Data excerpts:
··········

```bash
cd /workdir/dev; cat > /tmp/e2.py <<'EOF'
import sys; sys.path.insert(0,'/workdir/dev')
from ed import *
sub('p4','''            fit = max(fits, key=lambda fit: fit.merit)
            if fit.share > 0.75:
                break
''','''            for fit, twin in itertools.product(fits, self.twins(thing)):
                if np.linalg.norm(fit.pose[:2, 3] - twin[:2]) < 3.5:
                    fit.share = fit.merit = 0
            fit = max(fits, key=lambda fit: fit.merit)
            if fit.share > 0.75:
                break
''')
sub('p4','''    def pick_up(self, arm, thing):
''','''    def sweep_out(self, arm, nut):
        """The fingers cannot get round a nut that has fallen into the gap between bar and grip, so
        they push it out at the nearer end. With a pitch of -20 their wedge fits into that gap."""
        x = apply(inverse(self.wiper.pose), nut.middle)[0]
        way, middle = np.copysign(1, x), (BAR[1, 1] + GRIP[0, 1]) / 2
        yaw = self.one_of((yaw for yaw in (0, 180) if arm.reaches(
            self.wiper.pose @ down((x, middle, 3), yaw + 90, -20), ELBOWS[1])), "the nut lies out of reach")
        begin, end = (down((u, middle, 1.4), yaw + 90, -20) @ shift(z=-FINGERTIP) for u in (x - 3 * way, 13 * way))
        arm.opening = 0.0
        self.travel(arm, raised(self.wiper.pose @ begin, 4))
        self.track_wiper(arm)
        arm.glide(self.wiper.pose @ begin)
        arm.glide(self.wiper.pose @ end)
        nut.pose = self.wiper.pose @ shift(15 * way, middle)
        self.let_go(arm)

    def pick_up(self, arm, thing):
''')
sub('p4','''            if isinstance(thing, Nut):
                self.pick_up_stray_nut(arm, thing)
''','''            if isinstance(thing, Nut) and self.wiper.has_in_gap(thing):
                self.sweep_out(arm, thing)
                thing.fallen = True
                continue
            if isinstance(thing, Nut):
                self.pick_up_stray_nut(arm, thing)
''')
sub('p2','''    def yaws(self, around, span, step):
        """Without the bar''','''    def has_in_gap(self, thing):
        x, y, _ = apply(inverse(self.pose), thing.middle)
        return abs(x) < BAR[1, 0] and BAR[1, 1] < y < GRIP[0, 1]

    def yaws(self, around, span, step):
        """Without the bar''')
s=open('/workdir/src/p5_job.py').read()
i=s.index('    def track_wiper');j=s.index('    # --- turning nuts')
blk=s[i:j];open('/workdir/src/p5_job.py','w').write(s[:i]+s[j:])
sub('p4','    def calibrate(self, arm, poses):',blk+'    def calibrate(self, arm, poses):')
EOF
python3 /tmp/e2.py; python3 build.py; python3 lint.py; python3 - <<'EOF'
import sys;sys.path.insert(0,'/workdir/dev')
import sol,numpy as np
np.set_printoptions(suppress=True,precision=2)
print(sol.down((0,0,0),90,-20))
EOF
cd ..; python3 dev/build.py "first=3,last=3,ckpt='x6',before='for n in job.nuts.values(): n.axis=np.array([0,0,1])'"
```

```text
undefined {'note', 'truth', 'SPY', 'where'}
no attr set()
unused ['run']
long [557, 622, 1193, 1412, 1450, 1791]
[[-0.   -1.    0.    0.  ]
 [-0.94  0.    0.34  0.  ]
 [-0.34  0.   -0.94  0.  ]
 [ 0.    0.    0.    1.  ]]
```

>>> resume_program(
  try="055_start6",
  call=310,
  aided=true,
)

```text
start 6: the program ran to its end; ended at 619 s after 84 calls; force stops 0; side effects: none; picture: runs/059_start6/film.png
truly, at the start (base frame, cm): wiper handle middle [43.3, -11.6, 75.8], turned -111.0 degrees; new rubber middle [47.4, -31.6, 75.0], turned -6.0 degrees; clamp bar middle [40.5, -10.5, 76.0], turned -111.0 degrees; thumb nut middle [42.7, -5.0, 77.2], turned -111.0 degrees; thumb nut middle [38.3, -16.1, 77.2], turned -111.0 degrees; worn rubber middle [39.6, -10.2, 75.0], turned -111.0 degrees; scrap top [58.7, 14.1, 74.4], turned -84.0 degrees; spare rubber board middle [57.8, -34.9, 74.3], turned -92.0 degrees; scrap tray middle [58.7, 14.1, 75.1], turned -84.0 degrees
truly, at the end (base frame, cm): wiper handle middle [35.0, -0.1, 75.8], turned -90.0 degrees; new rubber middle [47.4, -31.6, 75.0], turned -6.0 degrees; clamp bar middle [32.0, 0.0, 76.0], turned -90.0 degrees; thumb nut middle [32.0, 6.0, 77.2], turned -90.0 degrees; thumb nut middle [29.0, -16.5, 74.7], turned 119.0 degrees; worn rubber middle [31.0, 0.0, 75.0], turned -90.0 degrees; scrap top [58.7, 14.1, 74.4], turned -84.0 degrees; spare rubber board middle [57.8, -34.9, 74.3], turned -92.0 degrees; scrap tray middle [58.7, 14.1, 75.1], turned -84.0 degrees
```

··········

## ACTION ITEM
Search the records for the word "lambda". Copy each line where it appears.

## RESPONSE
sub('p4','''            fit = max(fits, key=lambda fit: fit.merit)
            fit = max(fits, key=lambda fit: fit.merit)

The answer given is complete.